8 ideas que me cambiaron la vida destacada

8 ideas que me cambiaron la vida (y que puede que te la cambien a ti también)

8 ideas Carmen Velarde blogdelabruja

Escribo este post en respuesta al ebook que Ángel Alegre nos envió a los suscriptores de su blog (viviralmaximo.net, si aún no lo conoces te animo a visitarlo) hace unas semanas en el que nos hablaba de las diez ideas que habían cambiado su vida y al mismo tiempo nos invitaba a compartir las nuestras. Después de varios días pensando sobre ello no he conseguido llegar a un número de ideas tan redondo como el suyo, pero como el ocho es mi número favorito -maniática que es una- no me siento culpable por plantarme aquí. Mejor publicar ocho ideas que no acabar publicando ninguna por estar esperando a conseguir la lista perfecta.

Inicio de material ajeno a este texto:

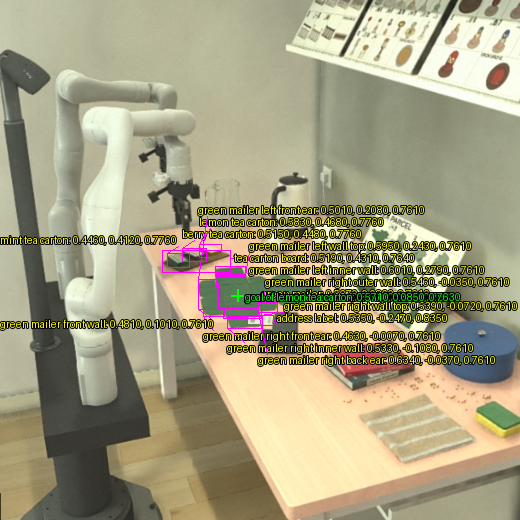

Quizá algunas de las ideas de las que hoy te hablo te sirvan para lidiar con una determinada situación personal, mientras que otras te serán más útiles para temas relacionados con el trabajo. En cualquier caso, si quieres aportar cualquier matiz o simplemente dar tu punto de vista sobre alguna de ellas tu comentario será bien recibido.

Y ahora sí, sin más preámbulos entremos ya en materia.

1. LO CONTRARIO DE LAS BUENAS OBRAS SON LAS BUENAS INTENCIONES

Hay un refrán popular que dice que el camino del infierno está empedrado de buenas intenciones, o lo que viene siendo lo mismo, que la intención no siempre es lo que cuenta. Supongo que es una idea que puede aplicarse a muchos ámbitos, pero desde que la leí por primera vez creí que lo más adecuado para mí era aplicármela en lo referente a mis proyectos personales. El concepto es básicamente el mismo que el último del que habla Ángel en su ebook en el apartado Real artists ship.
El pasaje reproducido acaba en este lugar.